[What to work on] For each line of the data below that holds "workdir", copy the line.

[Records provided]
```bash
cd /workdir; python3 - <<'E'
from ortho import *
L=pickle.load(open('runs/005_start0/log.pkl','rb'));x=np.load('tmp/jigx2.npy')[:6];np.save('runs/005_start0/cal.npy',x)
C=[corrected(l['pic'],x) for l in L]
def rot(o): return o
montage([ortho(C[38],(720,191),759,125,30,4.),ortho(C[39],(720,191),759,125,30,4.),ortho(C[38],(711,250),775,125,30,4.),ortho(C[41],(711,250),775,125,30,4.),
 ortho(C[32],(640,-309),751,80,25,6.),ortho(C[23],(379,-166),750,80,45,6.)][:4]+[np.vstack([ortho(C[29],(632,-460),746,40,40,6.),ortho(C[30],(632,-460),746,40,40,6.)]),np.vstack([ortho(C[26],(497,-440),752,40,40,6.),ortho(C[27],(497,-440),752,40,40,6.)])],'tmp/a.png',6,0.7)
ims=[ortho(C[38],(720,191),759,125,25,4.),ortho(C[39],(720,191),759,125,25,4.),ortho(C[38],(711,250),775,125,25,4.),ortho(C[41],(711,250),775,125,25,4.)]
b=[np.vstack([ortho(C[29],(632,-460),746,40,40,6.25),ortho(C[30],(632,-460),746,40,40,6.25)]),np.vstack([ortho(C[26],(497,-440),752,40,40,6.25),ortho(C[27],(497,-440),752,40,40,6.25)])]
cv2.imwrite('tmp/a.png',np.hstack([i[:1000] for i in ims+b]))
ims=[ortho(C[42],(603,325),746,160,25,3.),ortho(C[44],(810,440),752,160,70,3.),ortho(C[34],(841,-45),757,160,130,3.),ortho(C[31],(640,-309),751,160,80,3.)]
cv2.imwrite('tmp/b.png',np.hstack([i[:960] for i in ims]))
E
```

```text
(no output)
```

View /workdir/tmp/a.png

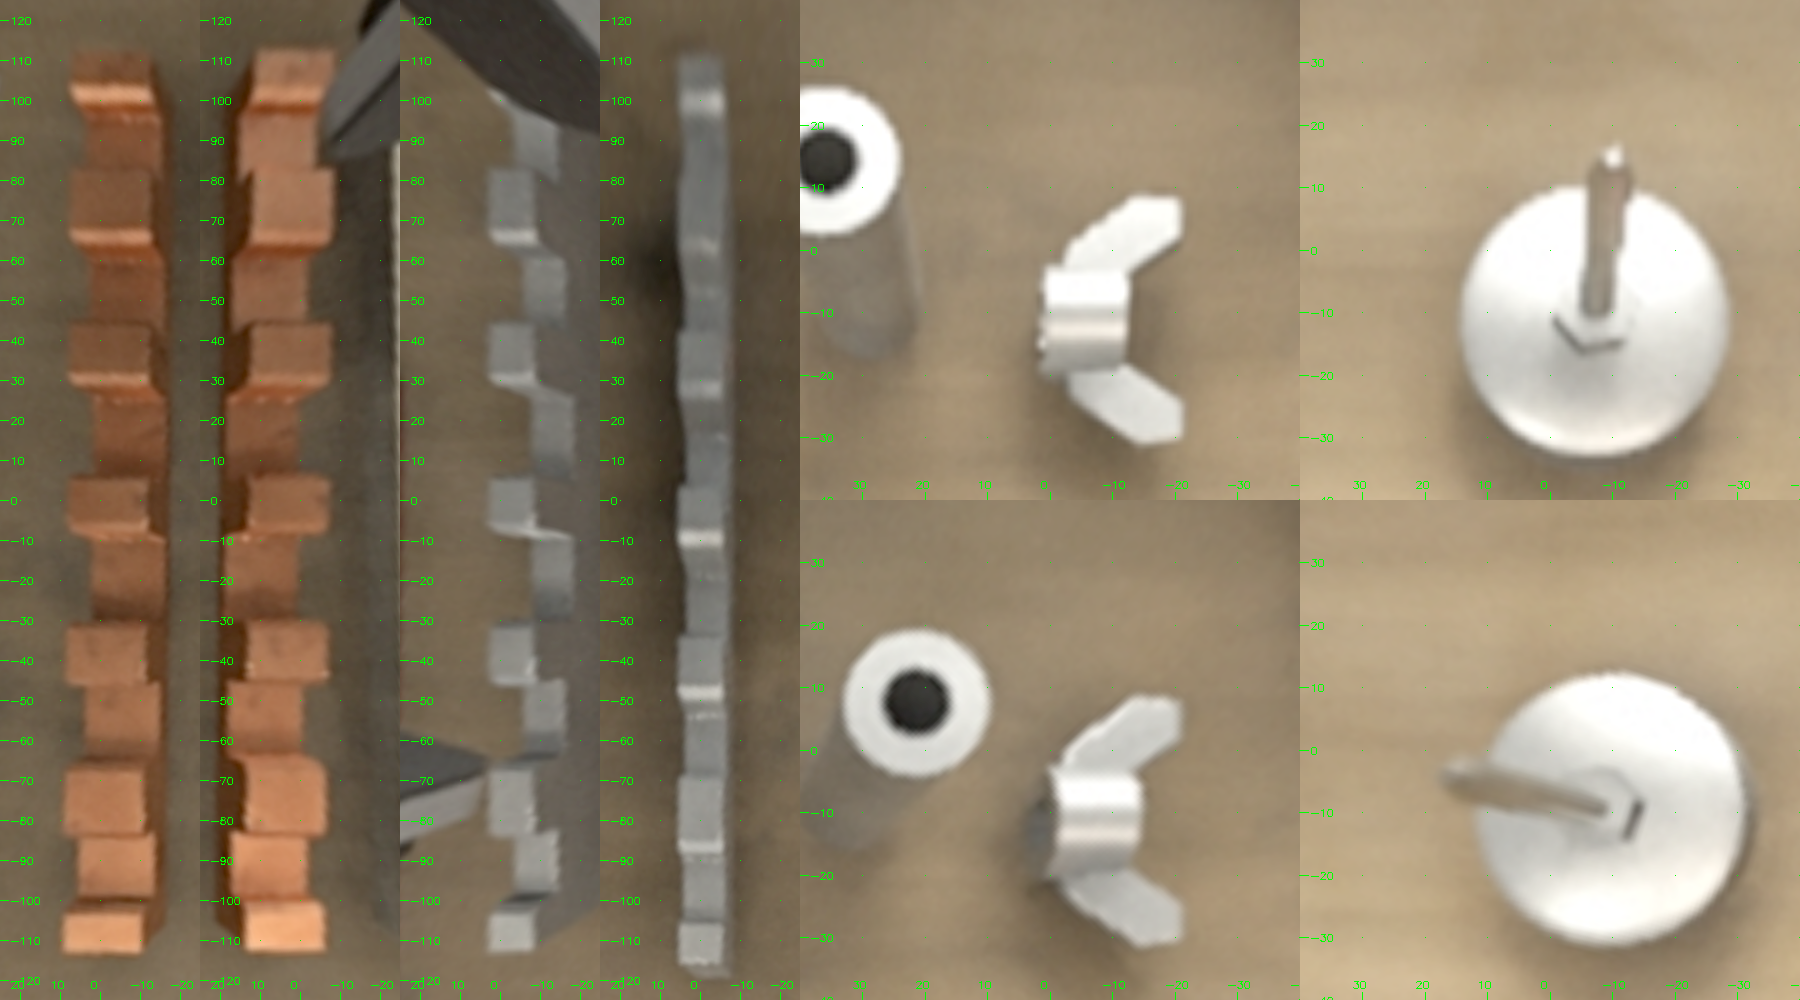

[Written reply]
cd /workdir; python3 - <<'E'
View /workdir/tmp/a.png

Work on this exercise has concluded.